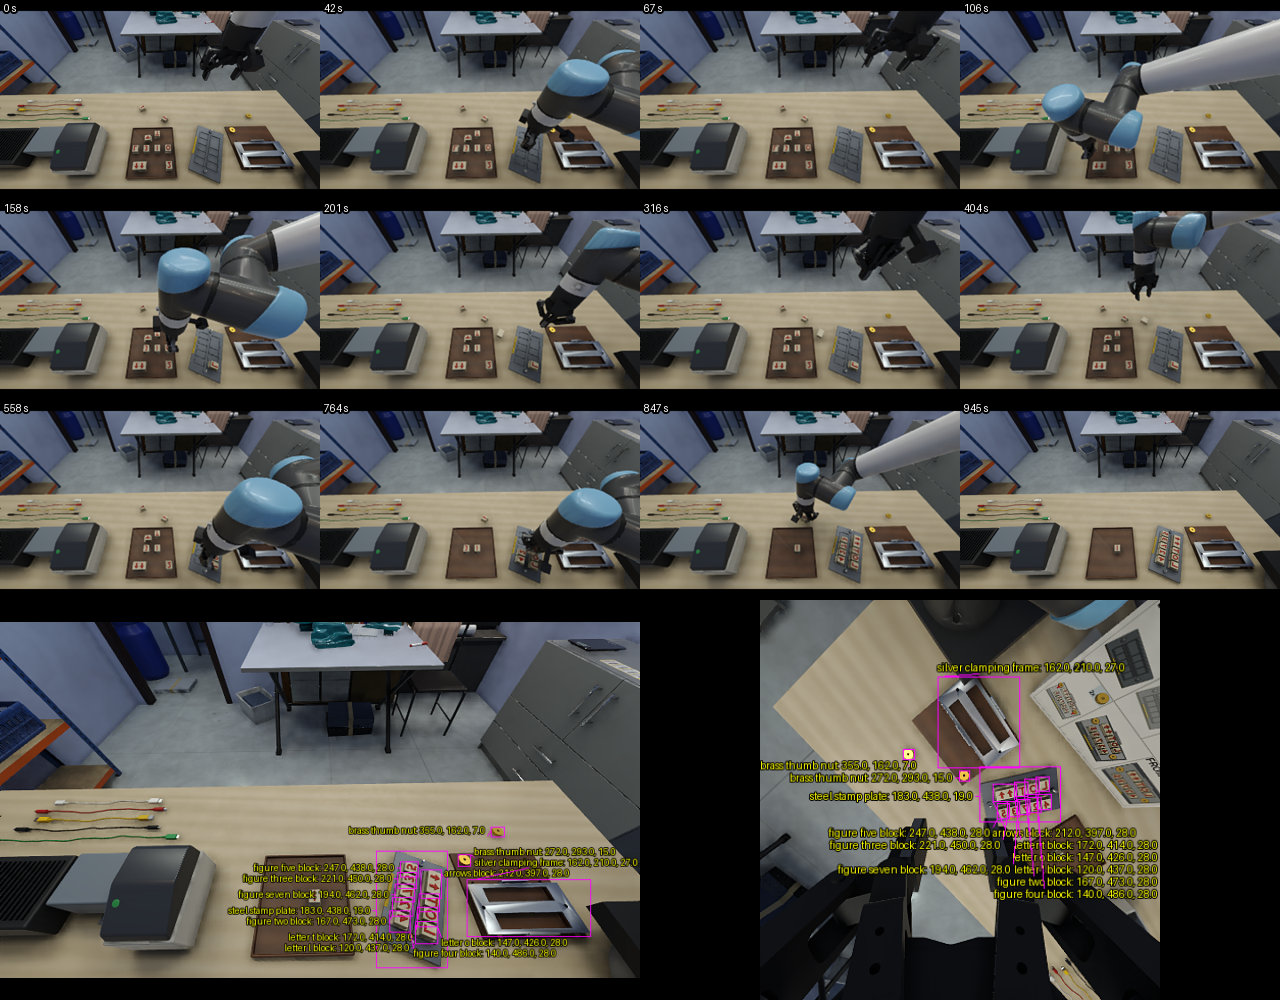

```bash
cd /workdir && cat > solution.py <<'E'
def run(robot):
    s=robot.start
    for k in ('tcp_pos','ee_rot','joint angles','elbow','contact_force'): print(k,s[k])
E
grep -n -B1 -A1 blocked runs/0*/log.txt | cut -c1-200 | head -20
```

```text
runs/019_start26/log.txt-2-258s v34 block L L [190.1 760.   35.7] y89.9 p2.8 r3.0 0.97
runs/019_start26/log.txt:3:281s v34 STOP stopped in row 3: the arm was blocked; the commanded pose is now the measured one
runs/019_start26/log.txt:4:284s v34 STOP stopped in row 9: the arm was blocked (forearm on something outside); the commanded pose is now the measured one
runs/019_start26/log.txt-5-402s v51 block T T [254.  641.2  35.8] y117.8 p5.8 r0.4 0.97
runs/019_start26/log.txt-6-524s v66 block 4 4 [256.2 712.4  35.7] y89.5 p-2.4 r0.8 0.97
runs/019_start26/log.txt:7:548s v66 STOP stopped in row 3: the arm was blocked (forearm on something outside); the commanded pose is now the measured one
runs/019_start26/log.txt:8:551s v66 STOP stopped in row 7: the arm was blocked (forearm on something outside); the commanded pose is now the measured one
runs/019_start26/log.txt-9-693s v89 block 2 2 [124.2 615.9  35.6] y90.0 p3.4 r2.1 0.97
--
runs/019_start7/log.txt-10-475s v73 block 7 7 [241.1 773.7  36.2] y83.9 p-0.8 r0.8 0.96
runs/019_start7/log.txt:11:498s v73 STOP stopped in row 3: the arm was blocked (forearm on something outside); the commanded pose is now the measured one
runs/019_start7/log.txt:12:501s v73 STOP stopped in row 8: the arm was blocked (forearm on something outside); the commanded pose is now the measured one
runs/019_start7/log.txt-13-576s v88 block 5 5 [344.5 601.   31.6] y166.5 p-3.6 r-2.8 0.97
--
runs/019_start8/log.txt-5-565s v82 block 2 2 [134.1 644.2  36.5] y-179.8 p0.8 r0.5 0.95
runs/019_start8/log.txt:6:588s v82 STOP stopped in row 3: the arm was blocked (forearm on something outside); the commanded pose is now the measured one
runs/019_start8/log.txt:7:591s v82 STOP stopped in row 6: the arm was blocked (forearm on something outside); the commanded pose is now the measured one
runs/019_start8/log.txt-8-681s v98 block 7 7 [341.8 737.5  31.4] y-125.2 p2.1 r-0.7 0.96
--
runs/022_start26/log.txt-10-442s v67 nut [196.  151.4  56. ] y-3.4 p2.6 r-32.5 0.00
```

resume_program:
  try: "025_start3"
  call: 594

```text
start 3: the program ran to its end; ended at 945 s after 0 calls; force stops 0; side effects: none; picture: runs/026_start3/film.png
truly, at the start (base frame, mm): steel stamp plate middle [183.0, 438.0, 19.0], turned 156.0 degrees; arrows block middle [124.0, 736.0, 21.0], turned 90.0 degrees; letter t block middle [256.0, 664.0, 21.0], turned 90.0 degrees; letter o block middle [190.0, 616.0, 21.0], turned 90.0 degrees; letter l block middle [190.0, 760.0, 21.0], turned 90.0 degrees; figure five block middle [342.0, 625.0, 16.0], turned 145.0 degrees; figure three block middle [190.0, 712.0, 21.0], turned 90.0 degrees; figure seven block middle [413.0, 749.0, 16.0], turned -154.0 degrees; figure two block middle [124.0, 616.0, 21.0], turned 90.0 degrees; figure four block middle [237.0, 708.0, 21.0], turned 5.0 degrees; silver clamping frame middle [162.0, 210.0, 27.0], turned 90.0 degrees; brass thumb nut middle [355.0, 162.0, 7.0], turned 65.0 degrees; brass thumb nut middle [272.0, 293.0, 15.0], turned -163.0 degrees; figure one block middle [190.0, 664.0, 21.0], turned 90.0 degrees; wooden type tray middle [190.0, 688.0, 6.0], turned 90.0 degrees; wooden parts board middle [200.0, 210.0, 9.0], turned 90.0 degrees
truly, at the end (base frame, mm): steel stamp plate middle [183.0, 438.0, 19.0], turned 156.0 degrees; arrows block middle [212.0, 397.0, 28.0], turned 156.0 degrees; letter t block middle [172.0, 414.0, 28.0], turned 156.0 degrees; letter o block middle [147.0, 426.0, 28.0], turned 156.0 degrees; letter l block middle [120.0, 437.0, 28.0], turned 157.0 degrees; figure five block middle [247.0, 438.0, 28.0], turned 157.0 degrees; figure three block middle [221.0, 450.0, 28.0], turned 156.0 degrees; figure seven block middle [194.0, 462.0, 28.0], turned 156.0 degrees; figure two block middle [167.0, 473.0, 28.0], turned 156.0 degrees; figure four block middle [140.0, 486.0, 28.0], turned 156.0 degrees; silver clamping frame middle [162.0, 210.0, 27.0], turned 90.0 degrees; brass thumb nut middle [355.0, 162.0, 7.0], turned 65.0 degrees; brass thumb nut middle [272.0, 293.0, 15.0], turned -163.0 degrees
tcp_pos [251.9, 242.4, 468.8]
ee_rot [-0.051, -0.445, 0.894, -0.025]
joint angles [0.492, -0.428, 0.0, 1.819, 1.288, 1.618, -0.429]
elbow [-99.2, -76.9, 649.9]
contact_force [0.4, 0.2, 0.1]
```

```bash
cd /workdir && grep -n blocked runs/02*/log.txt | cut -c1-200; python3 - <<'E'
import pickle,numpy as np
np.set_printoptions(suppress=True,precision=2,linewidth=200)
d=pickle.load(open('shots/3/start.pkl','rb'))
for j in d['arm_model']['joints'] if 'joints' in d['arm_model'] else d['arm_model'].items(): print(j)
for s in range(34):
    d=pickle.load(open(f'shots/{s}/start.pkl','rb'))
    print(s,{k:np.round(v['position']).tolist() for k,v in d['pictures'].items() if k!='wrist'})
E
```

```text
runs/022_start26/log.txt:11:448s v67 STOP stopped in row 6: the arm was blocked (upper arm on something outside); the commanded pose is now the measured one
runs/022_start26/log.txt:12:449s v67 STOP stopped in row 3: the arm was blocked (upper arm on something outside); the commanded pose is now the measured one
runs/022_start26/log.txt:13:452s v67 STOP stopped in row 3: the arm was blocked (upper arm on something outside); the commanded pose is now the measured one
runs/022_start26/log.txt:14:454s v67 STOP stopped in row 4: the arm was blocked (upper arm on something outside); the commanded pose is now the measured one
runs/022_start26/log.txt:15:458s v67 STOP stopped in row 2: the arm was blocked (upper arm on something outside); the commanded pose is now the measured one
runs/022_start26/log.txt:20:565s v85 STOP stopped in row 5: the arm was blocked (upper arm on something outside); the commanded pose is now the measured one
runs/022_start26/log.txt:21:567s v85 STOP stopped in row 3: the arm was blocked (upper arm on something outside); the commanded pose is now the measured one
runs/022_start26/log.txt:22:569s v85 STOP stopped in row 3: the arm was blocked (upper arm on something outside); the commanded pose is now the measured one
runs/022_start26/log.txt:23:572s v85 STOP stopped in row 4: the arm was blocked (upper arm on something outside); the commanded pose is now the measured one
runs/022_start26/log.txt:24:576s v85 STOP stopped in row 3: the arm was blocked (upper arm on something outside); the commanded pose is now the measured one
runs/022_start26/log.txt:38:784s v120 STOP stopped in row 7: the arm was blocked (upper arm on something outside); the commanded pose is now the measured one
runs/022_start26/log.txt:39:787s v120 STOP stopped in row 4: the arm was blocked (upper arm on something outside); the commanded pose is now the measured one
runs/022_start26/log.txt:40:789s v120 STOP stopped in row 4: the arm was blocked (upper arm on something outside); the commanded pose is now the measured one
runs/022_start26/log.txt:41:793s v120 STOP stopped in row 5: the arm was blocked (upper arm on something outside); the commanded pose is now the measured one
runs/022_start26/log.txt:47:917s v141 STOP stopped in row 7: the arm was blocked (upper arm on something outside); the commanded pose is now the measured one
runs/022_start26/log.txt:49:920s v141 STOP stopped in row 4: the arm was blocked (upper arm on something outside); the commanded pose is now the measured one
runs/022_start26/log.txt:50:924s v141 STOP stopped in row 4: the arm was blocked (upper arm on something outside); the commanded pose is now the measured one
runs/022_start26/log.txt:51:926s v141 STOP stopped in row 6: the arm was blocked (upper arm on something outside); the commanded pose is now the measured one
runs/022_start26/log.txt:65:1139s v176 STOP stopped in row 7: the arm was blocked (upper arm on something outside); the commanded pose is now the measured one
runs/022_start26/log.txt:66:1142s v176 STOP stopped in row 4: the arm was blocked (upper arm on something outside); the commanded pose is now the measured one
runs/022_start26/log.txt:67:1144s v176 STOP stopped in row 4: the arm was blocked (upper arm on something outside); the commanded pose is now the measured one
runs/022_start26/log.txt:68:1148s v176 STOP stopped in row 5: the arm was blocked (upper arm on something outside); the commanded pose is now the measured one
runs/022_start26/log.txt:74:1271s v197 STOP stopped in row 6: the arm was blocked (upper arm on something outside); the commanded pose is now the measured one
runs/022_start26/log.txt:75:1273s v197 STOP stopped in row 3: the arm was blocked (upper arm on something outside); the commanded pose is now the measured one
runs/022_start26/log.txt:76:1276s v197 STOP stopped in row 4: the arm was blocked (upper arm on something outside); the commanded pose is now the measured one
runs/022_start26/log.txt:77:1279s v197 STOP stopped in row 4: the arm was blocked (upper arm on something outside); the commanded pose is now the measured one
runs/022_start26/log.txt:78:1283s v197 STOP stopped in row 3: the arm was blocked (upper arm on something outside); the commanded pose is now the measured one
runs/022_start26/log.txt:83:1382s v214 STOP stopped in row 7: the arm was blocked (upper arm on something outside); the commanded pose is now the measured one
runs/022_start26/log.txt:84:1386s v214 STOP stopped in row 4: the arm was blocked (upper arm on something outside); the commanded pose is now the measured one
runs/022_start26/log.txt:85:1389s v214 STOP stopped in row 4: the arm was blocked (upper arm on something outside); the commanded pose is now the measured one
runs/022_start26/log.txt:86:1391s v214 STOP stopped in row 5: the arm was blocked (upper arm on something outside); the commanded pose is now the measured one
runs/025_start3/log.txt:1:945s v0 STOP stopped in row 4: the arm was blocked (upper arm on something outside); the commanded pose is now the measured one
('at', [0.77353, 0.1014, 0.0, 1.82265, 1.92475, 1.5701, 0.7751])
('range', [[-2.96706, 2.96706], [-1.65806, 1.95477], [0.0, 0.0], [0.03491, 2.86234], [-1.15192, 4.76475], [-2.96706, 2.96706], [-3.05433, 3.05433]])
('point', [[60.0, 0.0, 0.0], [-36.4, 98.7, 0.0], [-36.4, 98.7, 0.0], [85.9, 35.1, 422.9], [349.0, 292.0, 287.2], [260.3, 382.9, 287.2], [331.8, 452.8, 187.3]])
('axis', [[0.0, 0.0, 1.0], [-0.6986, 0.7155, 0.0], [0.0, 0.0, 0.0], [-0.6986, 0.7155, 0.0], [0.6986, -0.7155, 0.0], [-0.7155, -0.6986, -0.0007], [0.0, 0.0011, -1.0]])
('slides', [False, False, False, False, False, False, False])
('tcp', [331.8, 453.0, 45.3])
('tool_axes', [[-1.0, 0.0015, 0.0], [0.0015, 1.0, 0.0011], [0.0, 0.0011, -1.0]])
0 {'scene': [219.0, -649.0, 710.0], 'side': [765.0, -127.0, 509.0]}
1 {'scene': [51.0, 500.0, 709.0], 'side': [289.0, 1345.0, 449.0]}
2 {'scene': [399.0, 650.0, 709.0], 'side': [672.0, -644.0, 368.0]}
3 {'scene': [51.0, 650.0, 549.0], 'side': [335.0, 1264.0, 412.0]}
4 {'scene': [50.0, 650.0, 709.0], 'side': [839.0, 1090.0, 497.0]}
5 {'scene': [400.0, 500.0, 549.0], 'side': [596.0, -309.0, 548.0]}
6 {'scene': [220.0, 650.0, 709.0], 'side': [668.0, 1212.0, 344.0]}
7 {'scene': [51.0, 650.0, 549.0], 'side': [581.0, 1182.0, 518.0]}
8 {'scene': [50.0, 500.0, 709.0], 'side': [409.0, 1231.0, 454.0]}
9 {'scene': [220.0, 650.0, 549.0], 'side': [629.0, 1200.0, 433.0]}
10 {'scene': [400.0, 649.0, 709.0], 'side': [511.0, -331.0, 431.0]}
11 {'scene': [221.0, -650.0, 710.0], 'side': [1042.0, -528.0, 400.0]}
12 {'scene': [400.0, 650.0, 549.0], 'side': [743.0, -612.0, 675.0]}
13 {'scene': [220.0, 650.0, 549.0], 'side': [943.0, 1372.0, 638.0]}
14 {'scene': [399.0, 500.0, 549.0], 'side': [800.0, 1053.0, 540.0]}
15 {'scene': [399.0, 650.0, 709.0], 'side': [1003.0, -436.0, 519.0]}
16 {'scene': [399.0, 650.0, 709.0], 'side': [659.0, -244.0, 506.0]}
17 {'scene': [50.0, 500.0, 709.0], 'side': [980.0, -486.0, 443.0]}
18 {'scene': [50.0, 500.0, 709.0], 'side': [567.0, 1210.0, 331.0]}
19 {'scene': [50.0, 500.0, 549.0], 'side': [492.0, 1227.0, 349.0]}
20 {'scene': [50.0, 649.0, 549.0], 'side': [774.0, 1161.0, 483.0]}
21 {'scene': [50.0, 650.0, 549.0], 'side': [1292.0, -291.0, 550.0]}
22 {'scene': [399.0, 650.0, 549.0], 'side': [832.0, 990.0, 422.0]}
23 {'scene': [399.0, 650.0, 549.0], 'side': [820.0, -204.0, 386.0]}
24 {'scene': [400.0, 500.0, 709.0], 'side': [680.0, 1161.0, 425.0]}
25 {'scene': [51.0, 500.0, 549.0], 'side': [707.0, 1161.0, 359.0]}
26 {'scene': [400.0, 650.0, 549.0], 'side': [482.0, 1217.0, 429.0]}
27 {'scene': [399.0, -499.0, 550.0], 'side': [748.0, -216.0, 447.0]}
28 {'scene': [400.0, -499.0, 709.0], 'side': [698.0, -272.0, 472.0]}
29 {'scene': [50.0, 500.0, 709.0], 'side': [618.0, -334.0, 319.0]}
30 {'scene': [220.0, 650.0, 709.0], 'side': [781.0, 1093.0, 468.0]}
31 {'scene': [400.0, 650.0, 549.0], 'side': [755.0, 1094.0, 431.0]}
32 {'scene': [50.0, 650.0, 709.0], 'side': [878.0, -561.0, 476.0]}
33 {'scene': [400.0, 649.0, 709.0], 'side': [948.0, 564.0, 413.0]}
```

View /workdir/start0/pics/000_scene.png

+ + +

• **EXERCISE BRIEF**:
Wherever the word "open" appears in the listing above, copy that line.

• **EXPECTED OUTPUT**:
d=pickle.load(open('shots/3/start.pkl','rb'))
    d=pickle.load(open(f'shots/{s}/start.pkl','rb'))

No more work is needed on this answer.